WHERE YOU CAN FIND MORE INFORMATION
     Western Alliance Bancorporation (“Western Alliance”) is subject to the information requirements of the Securities Exchange Act of 1934, as amended (the “Exchange Act”), and files annual, quarterly and special reports, proxy statements and other information with the SEC. You may read and copy any materials we file with the SEC at the Public Reference Room of the SEC at Room 1580, 100 F Street, N.E., Washington, D.C. 20549. You may obtain information on the operation of the Public Reference Room by calling the SEC at 1-800-SEC-0330. In addition, we file many of our documents electronically with the SEC, and you may access those documents over the Internet. The SEC maintains a “web site” that contains reports, proxy and information statements and other information regarding issuers that file electronically with the SEC. The address of the SEC’s web site is “http://www.sec.gov.”
     Our common stock is quoted on the New York Stock Exchange under the symbol “WAL.”
     The SEC allows us to “incorporate by reference” the information we file with them in this prospectus. This helps us disclose certain information to you by referring you to the documents we file. The information we incorporate by reference is an important part of this prospectus.

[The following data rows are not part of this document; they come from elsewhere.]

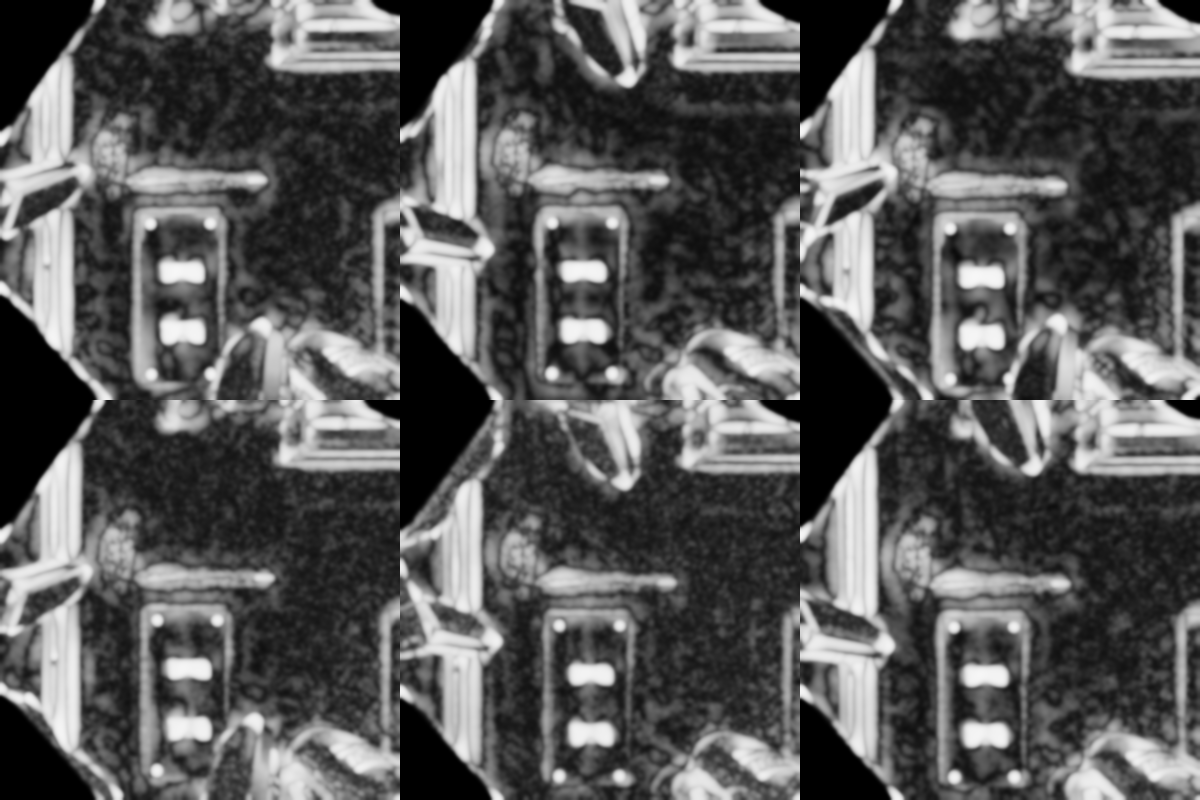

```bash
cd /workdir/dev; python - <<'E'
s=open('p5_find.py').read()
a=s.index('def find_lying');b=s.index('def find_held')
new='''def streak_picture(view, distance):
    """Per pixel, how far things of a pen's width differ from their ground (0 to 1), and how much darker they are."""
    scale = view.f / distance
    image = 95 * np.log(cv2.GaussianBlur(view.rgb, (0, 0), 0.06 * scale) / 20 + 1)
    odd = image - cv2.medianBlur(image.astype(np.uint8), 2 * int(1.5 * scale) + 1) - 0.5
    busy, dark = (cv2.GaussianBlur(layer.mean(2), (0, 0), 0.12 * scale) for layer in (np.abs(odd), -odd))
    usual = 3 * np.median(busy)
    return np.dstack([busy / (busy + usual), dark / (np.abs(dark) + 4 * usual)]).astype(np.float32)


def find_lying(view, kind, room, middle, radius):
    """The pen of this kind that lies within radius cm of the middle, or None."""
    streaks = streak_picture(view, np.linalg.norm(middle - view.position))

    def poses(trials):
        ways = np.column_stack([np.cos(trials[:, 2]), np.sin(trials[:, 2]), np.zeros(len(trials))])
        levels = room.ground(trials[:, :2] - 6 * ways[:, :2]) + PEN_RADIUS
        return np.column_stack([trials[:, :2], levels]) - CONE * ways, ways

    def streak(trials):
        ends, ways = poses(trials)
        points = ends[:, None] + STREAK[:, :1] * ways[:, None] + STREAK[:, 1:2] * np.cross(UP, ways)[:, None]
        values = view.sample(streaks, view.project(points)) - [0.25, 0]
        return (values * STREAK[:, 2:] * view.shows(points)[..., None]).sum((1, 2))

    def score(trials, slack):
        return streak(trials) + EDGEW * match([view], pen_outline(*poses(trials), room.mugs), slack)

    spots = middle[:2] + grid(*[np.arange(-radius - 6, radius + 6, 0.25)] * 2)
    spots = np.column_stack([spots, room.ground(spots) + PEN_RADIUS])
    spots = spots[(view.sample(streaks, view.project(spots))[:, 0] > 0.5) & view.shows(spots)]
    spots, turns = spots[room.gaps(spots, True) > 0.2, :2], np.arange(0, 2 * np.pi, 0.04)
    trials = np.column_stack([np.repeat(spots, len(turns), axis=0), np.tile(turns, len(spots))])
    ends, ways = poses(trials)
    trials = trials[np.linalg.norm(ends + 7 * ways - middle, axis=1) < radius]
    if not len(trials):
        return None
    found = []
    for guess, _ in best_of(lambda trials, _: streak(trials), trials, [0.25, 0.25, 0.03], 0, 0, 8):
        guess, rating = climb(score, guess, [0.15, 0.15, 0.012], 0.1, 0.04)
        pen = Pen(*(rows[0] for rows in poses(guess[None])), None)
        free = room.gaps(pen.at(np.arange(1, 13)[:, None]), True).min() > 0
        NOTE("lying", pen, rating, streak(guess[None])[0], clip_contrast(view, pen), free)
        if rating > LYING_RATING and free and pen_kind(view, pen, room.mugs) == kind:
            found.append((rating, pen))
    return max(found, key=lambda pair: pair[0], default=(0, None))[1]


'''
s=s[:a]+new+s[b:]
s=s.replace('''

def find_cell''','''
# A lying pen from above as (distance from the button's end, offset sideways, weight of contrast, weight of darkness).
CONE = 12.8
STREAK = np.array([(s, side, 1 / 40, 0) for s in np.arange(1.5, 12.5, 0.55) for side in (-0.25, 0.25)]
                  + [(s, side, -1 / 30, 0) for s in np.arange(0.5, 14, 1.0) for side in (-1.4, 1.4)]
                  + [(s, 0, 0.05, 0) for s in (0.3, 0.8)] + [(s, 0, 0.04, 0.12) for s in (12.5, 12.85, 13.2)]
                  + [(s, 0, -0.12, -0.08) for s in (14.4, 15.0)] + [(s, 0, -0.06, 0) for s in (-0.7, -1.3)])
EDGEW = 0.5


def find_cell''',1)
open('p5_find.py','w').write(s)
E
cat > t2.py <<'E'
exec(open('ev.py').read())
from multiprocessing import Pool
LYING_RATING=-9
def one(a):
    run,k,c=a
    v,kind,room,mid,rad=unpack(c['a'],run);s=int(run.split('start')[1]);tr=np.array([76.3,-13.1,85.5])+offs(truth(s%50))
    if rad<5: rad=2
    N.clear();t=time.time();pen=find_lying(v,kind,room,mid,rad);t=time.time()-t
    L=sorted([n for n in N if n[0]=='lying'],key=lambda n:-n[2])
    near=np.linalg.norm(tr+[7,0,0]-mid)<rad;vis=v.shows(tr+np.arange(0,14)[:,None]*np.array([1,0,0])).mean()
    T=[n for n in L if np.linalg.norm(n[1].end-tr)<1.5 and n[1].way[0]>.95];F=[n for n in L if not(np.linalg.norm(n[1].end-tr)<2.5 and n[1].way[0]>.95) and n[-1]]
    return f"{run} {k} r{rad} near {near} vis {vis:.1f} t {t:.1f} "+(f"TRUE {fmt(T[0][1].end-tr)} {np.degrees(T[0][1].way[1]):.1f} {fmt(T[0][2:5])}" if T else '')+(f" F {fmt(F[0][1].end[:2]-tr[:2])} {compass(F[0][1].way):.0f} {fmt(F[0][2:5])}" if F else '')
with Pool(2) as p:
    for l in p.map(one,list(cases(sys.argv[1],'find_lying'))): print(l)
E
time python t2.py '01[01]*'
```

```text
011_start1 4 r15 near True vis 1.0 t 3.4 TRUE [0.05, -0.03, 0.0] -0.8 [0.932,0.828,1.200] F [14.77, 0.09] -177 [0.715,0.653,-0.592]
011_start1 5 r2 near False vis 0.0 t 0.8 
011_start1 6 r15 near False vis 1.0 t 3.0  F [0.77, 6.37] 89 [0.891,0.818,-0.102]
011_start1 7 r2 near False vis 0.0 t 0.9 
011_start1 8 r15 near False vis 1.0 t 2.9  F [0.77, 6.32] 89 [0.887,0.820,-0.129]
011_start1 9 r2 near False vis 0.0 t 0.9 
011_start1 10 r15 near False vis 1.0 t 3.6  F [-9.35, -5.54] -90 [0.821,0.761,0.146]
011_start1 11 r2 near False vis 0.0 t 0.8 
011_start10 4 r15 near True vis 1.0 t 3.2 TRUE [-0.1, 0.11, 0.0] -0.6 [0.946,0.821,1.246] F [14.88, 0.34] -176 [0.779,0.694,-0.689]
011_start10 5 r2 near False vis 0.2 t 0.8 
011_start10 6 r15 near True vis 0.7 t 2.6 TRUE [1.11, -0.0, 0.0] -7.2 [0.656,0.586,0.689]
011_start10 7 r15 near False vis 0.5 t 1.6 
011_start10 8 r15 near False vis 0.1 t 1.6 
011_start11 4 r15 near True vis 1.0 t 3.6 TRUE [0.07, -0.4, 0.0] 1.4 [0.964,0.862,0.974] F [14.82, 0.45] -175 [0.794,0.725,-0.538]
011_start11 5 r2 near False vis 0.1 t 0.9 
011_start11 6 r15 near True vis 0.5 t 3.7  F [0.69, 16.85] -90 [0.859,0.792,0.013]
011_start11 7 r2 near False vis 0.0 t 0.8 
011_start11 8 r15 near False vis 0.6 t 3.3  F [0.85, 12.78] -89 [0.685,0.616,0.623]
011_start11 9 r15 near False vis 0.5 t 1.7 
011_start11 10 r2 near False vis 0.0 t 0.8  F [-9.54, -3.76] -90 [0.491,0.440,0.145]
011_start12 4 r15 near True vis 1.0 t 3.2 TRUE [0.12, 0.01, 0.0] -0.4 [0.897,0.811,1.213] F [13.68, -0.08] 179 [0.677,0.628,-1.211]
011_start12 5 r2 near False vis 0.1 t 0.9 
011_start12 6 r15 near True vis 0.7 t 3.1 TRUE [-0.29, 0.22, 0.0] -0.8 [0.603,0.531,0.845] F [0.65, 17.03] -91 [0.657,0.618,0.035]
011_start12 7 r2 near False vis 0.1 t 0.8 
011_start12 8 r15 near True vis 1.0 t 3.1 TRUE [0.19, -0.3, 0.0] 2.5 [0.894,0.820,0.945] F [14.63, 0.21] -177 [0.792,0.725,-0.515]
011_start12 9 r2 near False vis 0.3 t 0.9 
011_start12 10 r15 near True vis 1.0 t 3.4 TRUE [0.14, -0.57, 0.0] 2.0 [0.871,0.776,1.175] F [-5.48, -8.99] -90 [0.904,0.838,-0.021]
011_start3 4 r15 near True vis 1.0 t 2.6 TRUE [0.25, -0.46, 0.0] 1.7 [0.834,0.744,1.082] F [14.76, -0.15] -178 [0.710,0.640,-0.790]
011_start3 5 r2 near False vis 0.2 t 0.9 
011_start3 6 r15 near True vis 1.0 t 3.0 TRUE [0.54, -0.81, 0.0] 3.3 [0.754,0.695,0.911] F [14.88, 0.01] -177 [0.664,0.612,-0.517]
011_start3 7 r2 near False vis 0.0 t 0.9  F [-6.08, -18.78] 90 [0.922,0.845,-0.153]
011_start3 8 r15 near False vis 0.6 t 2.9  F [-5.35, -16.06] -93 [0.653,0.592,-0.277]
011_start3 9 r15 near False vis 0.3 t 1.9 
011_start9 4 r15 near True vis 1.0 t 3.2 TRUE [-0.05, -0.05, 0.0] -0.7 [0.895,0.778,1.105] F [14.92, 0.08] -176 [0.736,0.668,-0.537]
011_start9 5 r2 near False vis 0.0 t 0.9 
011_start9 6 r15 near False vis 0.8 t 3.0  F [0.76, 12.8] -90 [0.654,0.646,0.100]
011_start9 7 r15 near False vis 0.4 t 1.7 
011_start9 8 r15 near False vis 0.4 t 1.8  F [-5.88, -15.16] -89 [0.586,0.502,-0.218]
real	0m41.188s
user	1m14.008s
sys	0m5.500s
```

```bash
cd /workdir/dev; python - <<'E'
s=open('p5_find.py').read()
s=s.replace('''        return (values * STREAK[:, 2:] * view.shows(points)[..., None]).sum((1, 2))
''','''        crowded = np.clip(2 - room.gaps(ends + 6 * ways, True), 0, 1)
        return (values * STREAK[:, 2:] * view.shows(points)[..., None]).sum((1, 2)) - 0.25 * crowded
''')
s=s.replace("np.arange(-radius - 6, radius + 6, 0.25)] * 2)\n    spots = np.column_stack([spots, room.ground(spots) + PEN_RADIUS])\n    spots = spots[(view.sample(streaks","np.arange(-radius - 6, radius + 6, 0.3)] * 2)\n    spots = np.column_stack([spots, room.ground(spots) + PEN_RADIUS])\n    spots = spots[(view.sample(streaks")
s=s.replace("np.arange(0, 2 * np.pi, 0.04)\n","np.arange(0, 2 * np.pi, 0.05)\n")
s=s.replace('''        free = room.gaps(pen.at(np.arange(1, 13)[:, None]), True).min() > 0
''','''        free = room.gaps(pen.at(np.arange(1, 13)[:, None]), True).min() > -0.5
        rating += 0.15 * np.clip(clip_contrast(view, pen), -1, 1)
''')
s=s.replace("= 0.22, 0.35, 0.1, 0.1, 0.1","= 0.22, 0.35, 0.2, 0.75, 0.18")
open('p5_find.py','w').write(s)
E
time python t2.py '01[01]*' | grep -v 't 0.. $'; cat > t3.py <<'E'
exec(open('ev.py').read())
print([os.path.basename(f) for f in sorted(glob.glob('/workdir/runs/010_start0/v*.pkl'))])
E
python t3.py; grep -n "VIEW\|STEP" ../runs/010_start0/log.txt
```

We incorporate by reference each of the documents listed below.
  (a)   Our Annual Report on Form 10-K for the fiscal year ended December 31, 2006, filed with the SEC on March 1, 2007.
 
  (b)   Our Quarterly Report on Form 10-Q for the quarters ending March 31, 2007 and June 30, 2007, filed with the SEC on May 10, 2007 and August 9, 2007, respectively.
 
  (c)   Our Current Reports on Form 8-K filed with the SEC on April 2, 2007, April 23, 2007, July 18, 2007 and August 27, 2007.
 
  (d)   The description of our common stock contained in our registration statement on Form 8-A, filed with the SEC on June 27, 2005, including any amendment or report filed for the purpose of updating such description.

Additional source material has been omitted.